For certain values of “right,” of course. The distillation of the puzzle game into an alchemically perfect form comes at the expense of some of IF’s other potential pleasures, like character interaction, a dynamic plot, or poking at irrelevant scenery just for the hell of it. There are plenty of interesting descriptions, but the environment is carefully constructed to be a transparent container for the puzzles: like a crystal goblet it is bereft of ornamentation that does not serve what it contains. One occasionally misses a world with things in them that are there just to make it a more grounded place, or to be funny, or to help tell the story. Not that the game needs to be more complex: but by choosing to be all engine and no car, by necessity it only attracts a certain kind of rider.

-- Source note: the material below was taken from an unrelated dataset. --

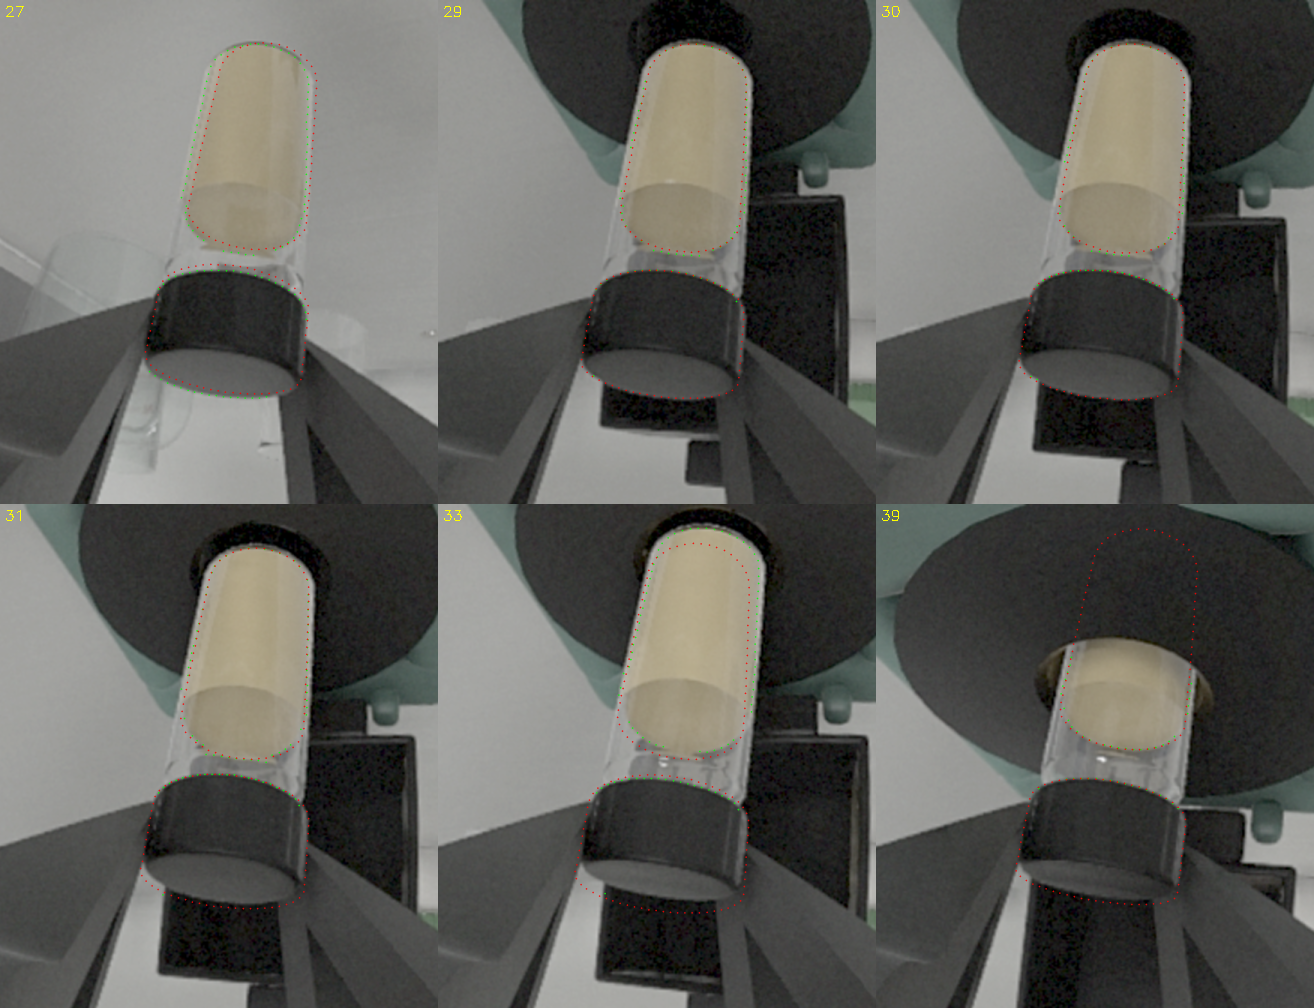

But on technical and design fronts, Hadean Lands might be that kind of innovation that is such a leap forward it’s hard to duplicate: I’m thinking of other works of groundbreaking interactive story, like Facade or Blood & Laurels, that seem so impressive it’s hard to know how to begin rising to the new bar. (Authors of such works have to solve the equally thorny and thankless problems of making your tools available and convincing people to use them; it’s rare there’s resources and energy to do even one, let alone both.) But in at least one way the game’s innovation has been catching. When the Kickstarter launched in 2010, it seemed a risky pipe dream; when it quadrupled its goal, either a happy fluke or a scarcely believable sign of things to come. Five years later, when that game (a hardcore, unapologetically text-only puzzlefest) has hit major gaming platforms and been covered by mainstream sites like Slate, when IFers like Emily Short have been written about in the New York Times and a text game like 80 Days has been named TIME’s Game of the Year, and dozens more people have crowdfunded or Greenlit their own text-based games, Plotkin’s modest Kickstarter may be noteworthy as much for its design as for the innovative idea that people could be ready again to pay for interactive fiction.